The Court disagrees. The possibility that a non-Defendant was supplying its docetaxel to Plaintiff's treatment facility was only one reason for the Court finding that Plaintiff could not rely on the Defendant Fact Sheets as evidence of Product Id. As Defendants note, “another basis raised at the hearing-which alone is sufficient to warrant dismissal”-was “that the Defendant Fact Sheet is not an exhaustive listing of every shipment of all Defendants' docetaxel to a particular treatment facility.” Shipments made through indirect means, such as wholesalers and distributors, are not always included in the Defendant Fact Sheets because Defendants do not necessarily possess or have access to that shipment data. Accordingly, regardless of whether there were non-Defendant manufacturers on the market at the time Plaintiff was treated, the Defendant Fact Sheets alone are still not sufficient evidence of Product ID because they do not eliminate the possibility that Plaintiff's treatment facility was receiving another Defendant's docetaxel indirectly.
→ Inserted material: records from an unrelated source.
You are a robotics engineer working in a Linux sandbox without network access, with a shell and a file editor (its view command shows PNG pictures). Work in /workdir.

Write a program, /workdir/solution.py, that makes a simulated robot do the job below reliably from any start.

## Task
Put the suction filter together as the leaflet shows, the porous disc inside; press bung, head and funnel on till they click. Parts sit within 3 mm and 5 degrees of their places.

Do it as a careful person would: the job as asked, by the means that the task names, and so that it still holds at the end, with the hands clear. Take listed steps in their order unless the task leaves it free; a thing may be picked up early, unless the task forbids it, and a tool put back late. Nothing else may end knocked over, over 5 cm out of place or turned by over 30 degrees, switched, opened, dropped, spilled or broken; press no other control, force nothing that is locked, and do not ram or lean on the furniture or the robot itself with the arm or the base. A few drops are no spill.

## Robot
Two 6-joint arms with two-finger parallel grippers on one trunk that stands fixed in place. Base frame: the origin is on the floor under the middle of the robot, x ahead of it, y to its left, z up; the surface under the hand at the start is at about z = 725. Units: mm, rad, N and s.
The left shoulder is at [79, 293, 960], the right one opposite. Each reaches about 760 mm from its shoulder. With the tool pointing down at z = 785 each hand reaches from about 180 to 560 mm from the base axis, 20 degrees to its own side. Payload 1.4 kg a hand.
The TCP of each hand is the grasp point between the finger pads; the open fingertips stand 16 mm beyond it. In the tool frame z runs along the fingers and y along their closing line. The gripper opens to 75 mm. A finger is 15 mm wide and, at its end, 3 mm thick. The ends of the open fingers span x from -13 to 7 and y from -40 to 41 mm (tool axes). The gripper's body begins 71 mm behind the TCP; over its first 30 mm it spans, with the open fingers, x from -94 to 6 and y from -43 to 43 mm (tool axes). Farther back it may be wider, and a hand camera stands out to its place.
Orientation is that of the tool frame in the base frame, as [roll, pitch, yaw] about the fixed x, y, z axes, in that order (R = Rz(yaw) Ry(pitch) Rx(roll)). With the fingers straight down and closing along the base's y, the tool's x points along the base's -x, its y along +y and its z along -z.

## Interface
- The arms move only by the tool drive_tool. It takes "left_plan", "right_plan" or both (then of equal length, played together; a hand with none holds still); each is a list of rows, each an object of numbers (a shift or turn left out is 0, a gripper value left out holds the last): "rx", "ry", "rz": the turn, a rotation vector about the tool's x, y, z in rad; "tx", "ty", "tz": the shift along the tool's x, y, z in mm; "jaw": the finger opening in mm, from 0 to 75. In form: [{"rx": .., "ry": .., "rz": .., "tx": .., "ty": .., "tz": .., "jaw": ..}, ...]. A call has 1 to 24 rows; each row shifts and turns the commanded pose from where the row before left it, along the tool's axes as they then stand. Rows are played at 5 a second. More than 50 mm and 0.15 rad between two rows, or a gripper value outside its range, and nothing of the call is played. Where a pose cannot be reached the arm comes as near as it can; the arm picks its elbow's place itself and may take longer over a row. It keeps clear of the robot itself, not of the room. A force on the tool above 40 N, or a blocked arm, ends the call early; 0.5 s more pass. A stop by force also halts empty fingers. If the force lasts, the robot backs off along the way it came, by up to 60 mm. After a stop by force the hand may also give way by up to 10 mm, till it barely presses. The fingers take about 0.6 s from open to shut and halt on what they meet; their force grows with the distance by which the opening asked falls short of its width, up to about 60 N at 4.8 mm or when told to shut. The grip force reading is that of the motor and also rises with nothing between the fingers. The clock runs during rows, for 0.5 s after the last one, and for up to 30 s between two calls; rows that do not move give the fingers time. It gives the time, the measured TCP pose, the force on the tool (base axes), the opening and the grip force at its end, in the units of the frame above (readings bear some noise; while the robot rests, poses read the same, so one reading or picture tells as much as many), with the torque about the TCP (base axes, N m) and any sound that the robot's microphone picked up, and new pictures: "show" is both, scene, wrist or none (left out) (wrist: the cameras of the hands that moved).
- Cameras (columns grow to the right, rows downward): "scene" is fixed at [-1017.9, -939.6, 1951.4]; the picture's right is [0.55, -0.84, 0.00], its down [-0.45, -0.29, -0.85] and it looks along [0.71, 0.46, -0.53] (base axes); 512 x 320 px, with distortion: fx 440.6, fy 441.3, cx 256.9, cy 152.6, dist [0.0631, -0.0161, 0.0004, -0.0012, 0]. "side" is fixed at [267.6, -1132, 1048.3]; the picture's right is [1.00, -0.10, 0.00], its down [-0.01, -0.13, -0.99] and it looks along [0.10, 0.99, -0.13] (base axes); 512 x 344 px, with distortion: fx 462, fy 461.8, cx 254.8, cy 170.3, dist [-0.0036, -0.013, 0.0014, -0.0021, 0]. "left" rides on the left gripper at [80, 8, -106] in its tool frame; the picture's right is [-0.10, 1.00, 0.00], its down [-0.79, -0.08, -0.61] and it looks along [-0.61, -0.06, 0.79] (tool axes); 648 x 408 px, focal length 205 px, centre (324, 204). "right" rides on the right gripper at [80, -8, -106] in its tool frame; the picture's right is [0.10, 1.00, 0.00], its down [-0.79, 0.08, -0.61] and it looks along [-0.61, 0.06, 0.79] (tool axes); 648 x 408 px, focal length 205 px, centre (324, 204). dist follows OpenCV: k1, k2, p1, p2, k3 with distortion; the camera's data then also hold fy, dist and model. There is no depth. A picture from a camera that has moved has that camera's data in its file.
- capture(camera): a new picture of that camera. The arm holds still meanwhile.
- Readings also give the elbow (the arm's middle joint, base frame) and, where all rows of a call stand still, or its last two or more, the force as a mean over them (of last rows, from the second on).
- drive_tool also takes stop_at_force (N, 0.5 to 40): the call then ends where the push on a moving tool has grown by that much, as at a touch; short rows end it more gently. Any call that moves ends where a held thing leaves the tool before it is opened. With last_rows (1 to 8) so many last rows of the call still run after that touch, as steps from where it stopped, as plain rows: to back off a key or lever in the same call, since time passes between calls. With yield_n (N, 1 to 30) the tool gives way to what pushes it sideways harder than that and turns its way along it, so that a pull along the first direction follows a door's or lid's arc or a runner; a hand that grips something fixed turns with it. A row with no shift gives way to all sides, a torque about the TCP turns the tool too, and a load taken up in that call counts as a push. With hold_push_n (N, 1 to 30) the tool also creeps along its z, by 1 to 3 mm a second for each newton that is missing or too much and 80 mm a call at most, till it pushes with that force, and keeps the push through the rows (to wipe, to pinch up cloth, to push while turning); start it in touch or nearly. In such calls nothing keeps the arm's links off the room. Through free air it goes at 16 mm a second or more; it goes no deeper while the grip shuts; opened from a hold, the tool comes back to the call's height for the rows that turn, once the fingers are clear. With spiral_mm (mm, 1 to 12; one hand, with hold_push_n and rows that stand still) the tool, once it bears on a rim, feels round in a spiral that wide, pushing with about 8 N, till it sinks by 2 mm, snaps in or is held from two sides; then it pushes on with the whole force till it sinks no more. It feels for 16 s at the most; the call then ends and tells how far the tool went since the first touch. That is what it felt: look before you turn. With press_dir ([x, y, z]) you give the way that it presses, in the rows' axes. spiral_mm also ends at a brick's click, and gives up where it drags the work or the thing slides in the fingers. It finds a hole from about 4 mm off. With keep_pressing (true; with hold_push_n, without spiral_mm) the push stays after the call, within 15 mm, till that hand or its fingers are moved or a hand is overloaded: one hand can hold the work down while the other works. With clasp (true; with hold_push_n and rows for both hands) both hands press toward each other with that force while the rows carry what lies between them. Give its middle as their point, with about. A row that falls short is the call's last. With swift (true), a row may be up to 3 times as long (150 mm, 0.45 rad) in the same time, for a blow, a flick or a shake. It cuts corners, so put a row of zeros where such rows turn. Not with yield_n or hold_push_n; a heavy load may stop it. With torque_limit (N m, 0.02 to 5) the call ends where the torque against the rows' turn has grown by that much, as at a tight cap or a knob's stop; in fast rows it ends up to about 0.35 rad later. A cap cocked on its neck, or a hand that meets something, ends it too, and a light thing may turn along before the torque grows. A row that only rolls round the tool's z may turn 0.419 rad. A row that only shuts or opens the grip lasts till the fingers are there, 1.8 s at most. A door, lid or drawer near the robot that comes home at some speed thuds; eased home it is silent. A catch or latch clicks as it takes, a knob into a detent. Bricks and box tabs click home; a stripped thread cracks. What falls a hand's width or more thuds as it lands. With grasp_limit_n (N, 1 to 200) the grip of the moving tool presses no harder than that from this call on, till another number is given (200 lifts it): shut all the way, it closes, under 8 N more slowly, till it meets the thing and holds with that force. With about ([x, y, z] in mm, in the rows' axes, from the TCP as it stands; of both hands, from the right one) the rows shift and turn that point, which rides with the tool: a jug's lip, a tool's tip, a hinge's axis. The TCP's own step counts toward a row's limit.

Thus, Plaintiff has not shown that she is entitled to Rule 59(e) relief.
Doc. 14235 at 2.
Doc. 14235 at 3.
On December 6, 2022, this Court issued an Addendum to CMO 12A. See Doc. 15287. This Addendum describes additional types of evidence that the Court will consider for a Plaintiff who seeks to identify the proper Defendant(s) with evidence other than the Product ID Information described in CMO 12A, paragraph 6. The Court notes that under this Addendum to CMO 12A, Plaintiff's reliance on the Defendant Fact Sheets alone is still insufficient evidence of Product ID.
CONCLUSION
For the foregoing reasons, Plaintiff's Motion for Reconsideration of the Court's Order Dismissing Her Case Without Prejudice (Doc. 14152) is DENIED.